Aerial adventure, safari, and lots of sightseeing kept the family entertained on a holiday getaway
By MARLIES KAST-MYERS
MAY 23, 2019, 7:28 PM
Growing up, my family took Easter seriously. We’d decorate eggs for the big hunt, dress in our Sunday best, and impatiently wait as my dad stashed eggs in the garden.
In grass-lined baskets were foil-wrapped bunnies and candy-coated chocolates, both sidelined for plastic eggs filled with pennies, nickels, and dimes.
More than three decades later, tradition hangs on by a thread, now with my parents hiding shelled bounty for my teenage niece and nephews. Coins have been replaced with dollar bills, and candy has been substituted by trail mix. Short-lived entertainment has quelled long-term anticipation, which seems inevitable with the changing times.
I’m partially to blame for breaking family customs, having no children, or much of a desire to join the big hunt. Instead, my husband, Benjamin, and I look for an easy escape from commercial holidays — somewhere close enough to San Diego but far enough from home.
Enter Santa Catalina Island.
One hour by car and then another hour by ferry, this rocky island 22 miles off California’s coast is accessible from Dana Point, Long Beach, and San Pedro harbor. For $125, you can arrive by a helicopter flown by “Falcon Crest” actor Lorenzo Lamas.
Like 95 percent of other visitors, we arrived at the island by Catalina Express ferry. The moment our feet touched land, we inhaled that travel-ready ether that hits us with every trip; it’s a readiness to discover, an openness to grow, and a willingness to bend a little with the unpredictable.
And so we bent, expecting our scheduled bellman to welcome us at the boat dock, but instead, we found golf cart taxis zipping around the loading zone. With one bag in tow, Benjamin and I walked the 10 minutes to Pavilion Hotel, a mid-range property that lured us with its complimentary breakfast and daily wine-and-cheese reception.
The central location made it easy to stroll Avalon’s main town, a utopian dream of leisure, luxury, and laughter built by chewing gum tycoon William Wrigley Jr. In 1919, he paid the pioneering Banning brothers $3 million for fire-ravaged Catalina. He invested millions more to transform the rugged island into a tourist attraction.

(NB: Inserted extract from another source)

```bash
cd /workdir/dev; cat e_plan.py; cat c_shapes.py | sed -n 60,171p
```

Between 1919 and 1929, Wrigley laid infrastructure with water, utilities, telecommunications, streets, schools, homes, hotels, and steamships. His vision wooed everyone from Winston Churchill and Ronald Reagan to Marilyn Monroe and Charlie Chaplin.
But Wrigley didn’t build his island empire for Hollywood’s elite; He made it for the gum-chewers of the world. Catalina was his token of gratitude to those who believed in him, or as he put it, “the tired shop girl, the artisan, the clerk, and the Boy Scout.”
Despite Catalina’s proximity to Los Angeles, traffic is seldom an issue on this (almost) car-free island. Even the 5,000 permanent residents are limited to one golf cart per household. There’s plenty of room to breathe with 200 rental cottages and 20 hotels dotting cheerful Avalon.
Although lodging was on point, accommodations took a backseat to what we experienced, starting with lunch at Descanso Beach Club. Cradled on one of the last private beaches in California, this casual beach bar was fashioned from salvaged wood from the century-old Hotel St. Catherine. From the white-sandy shores of Descanso, we grabbed a breezy bite while kayaks and paddleboards glided through our postcard snapshot.
Towering palms and water as royal blue as the American flag triggered a mental escape, and for a split moment, I forgot where we were. It’s easy to lose yourself in Catalina, with sugary sands and sprawling lawns pitched with white-tent cabanas begging for summer brides.
Backing the beach is jungle-like terrain where zip lines and an aerial course suspend between the trees. As an avid rock climber, Benjamin jumped at the opportunity to harness in with Catalina Aerial Adventure. I told him I’d watch from below. But then, he reminded me that we bend a little with the unpredictable in travel.
Before I knew it, I was hooked into the self-guided aerial course, walking narrow planks, tunneling through barrels, and balancing tightropes. It was like a horrible episode of “Ninja Warrior,” where the athlete had an academic attack and couldn’t go with sweaty hands and trembling legs.